Dr. Sangeetha Venugopal:
For sure. Yeah.
Katherine Banwell:
Dr. Venugopal, is there anything you’d like to add about the evolution of AML care and treatment? What are you excited about?
Dr. Sangeetha Venugopal:
I’m actually excited about how we are doing so many novel things. For example, I talked about the Marlin system. I want to know how this will change current clinical practice because this is still a system in testing. I would want to see broad-scale application of this particular system in diagnosis. Definitely, I, as a leukemia researcher and a treating physician, would want to know something about my patient’s leukemia genetic makeup immediately rather than waiting for about a week. This will help me in treatment planning with regard to clinical care and how I’m going to approach this patient in particular.

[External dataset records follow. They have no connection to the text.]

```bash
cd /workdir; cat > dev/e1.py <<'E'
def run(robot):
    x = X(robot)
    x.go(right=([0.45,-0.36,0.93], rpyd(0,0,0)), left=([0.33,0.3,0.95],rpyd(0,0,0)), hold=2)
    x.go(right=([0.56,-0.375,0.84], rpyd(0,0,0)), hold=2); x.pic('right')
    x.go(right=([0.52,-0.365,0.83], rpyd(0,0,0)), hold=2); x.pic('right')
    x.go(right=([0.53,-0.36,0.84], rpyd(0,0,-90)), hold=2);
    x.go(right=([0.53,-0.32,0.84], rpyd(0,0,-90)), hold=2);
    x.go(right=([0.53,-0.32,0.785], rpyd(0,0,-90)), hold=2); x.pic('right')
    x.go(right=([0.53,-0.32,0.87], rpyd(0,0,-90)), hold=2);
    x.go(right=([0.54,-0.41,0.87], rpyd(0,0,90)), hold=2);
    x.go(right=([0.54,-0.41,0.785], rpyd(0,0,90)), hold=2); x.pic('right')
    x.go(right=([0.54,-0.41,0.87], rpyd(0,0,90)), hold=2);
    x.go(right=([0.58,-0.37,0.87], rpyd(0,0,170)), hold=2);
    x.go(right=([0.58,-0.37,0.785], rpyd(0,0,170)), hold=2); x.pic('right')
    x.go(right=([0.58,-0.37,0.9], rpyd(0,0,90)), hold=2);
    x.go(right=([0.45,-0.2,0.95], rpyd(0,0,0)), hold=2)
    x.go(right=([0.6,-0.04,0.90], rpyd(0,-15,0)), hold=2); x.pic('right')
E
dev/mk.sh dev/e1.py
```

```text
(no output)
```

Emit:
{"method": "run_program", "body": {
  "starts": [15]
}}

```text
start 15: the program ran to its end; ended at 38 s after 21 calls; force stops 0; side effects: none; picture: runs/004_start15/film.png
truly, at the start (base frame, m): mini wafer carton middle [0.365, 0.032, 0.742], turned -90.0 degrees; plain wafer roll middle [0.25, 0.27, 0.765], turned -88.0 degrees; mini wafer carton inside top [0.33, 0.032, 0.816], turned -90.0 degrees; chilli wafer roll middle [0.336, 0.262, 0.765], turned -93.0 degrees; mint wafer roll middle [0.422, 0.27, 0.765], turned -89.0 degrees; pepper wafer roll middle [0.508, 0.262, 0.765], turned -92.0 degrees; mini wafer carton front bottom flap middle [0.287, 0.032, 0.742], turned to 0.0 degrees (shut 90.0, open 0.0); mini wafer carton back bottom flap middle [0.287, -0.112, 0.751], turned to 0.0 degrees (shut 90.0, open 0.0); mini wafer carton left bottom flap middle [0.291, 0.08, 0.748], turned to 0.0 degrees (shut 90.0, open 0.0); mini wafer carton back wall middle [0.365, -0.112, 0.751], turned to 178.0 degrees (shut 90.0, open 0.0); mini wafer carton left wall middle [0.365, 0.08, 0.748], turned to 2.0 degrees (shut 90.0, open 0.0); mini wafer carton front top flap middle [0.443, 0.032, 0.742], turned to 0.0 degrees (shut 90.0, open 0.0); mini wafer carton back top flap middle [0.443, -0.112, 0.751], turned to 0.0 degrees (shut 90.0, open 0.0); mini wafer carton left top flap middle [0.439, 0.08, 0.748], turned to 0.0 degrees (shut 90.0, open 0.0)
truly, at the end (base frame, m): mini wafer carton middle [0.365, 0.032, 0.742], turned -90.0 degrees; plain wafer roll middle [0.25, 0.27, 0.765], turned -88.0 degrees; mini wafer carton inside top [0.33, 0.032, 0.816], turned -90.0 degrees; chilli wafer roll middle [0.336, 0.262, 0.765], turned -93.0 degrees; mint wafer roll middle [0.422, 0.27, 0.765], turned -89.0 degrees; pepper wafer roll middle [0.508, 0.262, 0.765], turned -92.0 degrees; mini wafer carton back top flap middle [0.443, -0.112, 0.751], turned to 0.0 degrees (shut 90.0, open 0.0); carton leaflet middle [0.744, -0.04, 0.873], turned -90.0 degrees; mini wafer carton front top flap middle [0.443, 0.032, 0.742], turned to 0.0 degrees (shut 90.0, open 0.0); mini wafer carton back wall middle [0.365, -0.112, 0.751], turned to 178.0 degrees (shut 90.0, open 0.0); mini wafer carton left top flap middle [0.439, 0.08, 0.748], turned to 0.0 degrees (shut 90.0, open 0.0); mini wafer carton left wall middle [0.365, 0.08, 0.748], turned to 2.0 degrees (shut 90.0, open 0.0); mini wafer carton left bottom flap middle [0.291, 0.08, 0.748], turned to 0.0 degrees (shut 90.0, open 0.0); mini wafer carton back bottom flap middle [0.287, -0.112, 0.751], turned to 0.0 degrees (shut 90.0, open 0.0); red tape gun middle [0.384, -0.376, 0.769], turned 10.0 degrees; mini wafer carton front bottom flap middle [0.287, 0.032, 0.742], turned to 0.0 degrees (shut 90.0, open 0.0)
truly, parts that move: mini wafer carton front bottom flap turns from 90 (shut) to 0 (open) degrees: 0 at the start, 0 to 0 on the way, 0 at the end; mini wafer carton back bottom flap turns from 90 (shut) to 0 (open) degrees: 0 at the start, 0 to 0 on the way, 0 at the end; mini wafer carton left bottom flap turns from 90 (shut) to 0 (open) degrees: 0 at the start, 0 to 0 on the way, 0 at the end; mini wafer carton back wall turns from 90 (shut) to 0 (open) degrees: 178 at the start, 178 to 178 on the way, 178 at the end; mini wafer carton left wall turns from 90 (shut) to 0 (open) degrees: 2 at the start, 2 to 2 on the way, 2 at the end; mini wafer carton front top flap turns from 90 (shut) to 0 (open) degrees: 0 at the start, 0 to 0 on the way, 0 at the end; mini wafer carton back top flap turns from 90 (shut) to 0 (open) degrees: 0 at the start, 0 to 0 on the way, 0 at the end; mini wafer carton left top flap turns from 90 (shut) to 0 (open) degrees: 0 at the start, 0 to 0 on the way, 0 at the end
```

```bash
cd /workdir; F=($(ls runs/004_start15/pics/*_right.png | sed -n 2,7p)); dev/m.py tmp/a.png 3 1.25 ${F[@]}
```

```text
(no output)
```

That’s something I’m excited about. Again, the next one I’m excited about is the menin inhibitor combination therapies because, right now, as a menin inhibitor monotherapy, the duration of response is not spectacular.
Nevertheless, we have another medication to treat our patients with relapsed leukemia. I’m quite certain that combination therapy will definitely improve the outcomes of patients with AML whose leukemia is sensitive to menin inhibition. And all-oral therapy. This is actually a treatment-changing paradigm. The first treatment-changing paradigm was treating older adults with a hypomethylating agent and venetoclax (Venclexta) combination, which happened six years ago. Six years later, now in 2026, we have an all-oral therapy, which is oral decitabine and venetoclax, to treat our patients with AML who are not eligible to receive intensive chemotherapy.
This means that your patient will spend less time in the clinic and probably have less financial toxicity by driving back and forth and all that stuff.